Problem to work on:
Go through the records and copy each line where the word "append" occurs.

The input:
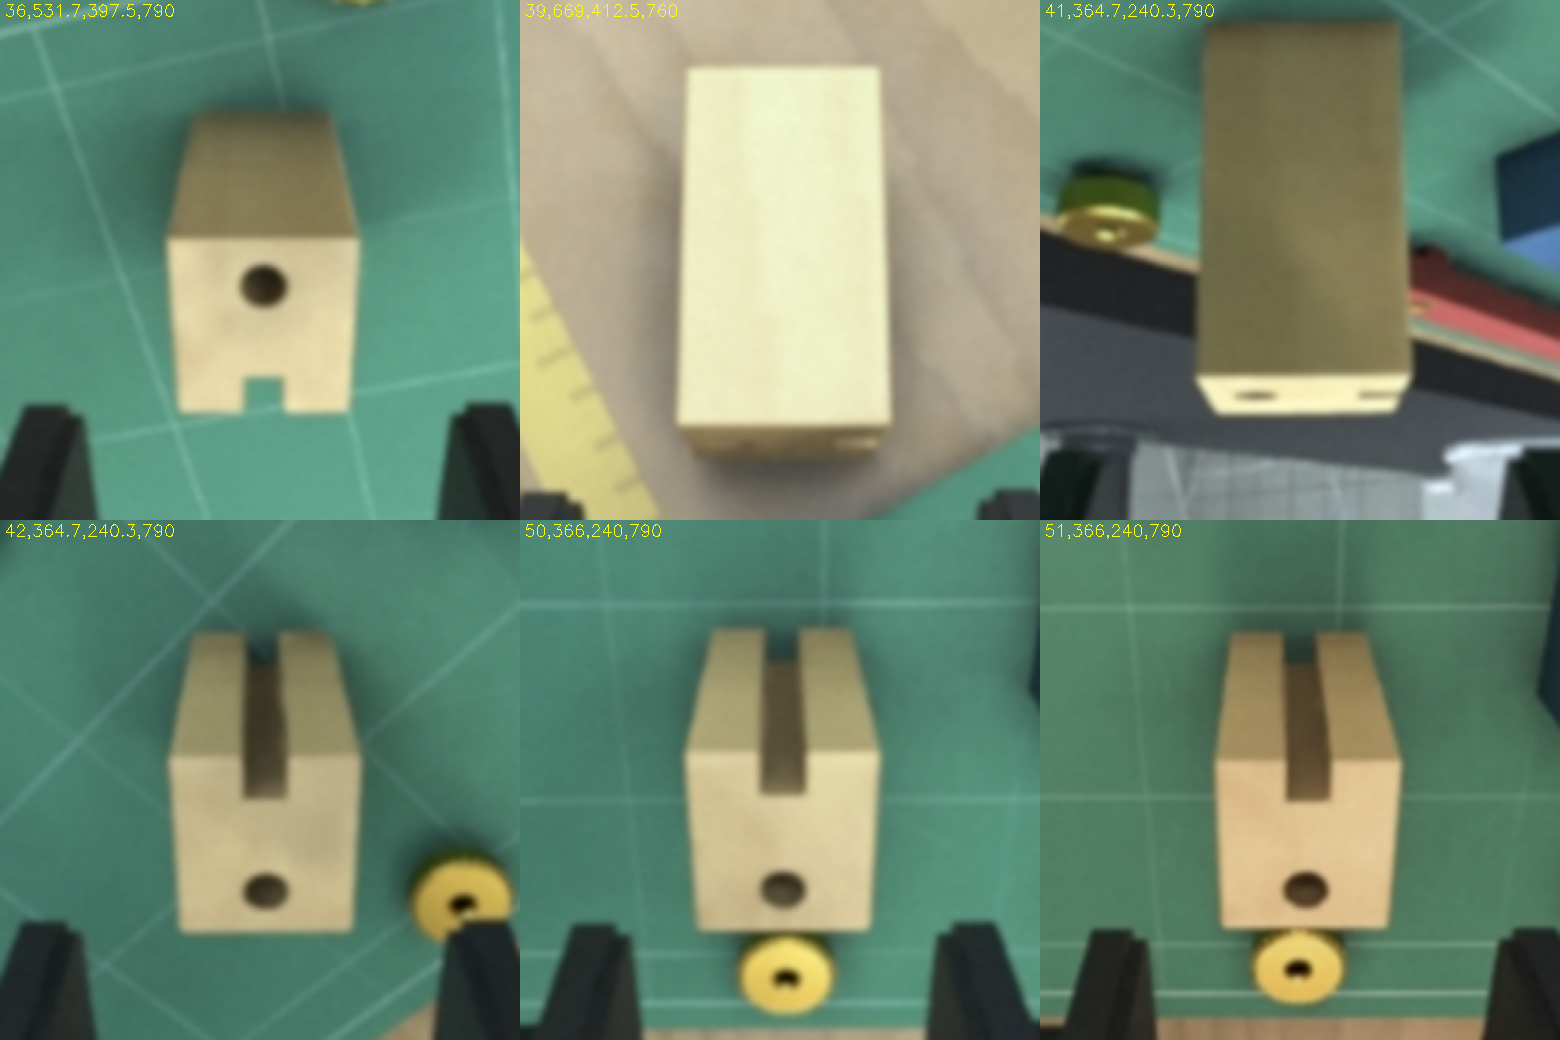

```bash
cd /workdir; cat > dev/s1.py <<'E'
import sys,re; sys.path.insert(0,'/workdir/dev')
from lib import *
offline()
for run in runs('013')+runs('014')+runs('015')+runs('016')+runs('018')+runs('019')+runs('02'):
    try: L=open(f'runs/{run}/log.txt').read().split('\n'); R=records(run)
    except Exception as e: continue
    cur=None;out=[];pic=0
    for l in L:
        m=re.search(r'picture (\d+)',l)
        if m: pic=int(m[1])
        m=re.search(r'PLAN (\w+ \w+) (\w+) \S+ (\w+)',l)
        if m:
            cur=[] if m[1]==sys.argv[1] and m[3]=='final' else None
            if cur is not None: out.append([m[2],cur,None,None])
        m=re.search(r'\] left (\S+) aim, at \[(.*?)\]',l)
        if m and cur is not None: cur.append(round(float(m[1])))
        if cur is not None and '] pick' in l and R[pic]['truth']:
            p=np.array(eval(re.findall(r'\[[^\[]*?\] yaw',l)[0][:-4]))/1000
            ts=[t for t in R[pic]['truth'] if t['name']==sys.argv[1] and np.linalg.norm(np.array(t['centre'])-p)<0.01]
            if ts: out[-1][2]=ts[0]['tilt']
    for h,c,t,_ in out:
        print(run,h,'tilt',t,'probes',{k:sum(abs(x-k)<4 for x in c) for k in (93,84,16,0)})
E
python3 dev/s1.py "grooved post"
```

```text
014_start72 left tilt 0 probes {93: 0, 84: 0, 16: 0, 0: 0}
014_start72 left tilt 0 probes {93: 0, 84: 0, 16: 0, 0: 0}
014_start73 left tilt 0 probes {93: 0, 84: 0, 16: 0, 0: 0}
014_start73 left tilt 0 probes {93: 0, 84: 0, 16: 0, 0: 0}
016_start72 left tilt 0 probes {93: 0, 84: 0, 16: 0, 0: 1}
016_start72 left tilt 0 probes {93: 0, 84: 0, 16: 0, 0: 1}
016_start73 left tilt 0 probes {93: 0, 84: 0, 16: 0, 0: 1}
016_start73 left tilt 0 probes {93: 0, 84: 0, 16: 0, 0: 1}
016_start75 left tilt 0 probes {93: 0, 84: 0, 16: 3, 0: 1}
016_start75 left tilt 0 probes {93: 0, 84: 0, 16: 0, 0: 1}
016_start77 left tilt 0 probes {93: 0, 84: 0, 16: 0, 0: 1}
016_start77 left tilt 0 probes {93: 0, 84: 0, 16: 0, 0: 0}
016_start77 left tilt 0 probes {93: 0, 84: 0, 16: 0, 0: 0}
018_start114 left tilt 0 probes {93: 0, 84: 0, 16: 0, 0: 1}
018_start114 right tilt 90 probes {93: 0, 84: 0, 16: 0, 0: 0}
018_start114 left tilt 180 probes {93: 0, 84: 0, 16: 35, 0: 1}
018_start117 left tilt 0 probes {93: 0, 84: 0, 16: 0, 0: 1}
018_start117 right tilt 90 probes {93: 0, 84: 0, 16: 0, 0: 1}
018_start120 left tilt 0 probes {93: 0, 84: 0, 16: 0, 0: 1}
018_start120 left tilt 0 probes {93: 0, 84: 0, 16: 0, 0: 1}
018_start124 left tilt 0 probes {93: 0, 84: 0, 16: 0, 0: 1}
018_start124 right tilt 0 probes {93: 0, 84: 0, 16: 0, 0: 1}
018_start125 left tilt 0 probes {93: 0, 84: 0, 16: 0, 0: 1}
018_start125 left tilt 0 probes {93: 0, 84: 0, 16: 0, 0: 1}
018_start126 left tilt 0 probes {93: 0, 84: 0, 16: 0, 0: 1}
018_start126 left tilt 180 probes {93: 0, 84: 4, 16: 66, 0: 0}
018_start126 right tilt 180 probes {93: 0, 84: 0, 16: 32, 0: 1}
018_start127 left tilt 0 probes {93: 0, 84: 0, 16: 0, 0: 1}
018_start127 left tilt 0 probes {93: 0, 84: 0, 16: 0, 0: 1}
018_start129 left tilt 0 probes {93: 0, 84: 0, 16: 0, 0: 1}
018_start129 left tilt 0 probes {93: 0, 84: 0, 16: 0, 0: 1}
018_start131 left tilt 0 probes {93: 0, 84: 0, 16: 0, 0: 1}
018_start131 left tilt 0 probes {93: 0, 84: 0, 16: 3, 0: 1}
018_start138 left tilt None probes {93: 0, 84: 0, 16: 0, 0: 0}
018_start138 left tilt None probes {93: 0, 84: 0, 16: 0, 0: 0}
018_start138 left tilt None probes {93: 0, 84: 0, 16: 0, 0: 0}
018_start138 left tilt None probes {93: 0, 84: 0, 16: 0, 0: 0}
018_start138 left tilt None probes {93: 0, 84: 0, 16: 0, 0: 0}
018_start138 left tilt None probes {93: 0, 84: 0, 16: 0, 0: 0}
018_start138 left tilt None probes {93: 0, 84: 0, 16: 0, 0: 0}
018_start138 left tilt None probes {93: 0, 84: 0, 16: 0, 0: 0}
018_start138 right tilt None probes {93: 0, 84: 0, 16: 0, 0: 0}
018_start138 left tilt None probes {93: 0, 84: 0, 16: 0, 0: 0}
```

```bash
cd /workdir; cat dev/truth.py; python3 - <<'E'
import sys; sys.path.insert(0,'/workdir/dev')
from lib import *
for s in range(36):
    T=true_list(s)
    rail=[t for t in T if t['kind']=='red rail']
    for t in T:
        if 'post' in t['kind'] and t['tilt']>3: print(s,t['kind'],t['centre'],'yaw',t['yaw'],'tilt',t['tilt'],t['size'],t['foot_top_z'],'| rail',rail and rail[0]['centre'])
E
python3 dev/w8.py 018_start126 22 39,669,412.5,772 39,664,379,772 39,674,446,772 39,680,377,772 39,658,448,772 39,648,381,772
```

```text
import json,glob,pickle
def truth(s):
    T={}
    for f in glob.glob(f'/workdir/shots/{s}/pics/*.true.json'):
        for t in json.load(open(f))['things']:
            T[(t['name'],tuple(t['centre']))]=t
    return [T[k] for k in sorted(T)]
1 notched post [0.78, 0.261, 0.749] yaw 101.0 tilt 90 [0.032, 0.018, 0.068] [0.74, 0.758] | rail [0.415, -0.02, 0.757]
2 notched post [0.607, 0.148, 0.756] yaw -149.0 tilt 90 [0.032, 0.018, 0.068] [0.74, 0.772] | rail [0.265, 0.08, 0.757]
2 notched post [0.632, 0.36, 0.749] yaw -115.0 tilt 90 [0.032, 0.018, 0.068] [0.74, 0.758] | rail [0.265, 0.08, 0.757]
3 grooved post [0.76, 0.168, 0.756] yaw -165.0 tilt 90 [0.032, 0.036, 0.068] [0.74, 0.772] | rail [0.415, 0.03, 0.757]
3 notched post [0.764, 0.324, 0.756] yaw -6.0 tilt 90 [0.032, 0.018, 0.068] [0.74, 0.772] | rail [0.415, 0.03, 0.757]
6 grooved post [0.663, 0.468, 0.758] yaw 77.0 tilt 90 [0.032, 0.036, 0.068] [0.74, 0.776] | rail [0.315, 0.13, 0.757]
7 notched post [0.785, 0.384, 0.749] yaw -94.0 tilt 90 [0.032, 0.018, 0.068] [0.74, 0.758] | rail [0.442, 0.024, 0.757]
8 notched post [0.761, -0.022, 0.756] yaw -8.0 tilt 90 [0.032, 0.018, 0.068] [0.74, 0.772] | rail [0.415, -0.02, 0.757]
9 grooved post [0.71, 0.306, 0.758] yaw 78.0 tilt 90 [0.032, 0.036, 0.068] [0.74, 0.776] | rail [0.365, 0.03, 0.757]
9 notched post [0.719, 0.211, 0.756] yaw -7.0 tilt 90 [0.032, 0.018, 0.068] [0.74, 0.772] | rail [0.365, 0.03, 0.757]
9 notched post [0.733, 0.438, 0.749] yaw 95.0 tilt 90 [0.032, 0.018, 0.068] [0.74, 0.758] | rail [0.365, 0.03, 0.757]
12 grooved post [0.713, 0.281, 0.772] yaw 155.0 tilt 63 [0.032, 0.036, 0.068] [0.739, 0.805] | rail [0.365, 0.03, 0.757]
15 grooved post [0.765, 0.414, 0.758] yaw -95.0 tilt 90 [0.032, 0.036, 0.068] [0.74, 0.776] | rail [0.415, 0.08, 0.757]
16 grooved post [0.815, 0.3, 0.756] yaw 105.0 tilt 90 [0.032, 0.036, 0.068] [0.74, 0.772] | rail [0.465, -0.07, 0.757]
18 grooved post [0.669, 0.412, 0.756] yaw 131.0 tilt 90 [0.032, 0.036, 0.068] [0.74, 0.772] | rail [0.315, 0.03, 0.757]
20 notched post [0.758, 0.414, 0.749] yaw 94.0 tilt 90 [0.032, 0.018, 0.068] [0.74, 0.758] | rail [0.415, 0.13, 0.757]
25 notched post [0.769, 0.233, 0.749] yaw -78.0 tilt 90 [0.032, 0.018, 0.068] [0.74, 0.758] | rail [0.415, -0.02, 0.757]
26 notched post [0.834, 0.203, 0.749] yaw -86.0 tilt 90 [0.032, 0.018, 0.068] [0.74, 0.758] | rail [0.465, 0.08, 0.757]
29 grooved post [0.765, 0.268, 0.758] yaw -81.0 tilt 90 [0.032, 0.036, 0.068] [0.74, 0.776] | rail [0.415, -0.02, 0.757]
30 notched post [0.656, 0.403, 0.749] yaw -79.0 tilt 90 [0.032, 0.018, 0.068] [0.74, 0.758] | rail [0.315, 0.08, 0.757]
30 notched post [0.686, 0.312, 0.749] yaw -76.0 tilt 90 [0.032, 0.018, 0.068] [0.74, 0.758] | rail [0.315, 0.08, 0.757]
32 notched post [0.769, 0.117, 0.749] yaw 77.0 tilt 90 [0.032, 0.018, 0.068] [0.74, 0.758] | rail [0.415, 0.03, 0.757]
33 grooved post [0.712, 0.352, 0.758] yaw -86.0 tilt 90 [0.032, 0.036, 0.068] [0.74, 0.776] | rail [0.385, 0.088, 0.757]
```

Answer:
            if cur is not None: out.append([m[2],cur,None,None])
        if m and cur is not None: cur.append(round(float(m[1])))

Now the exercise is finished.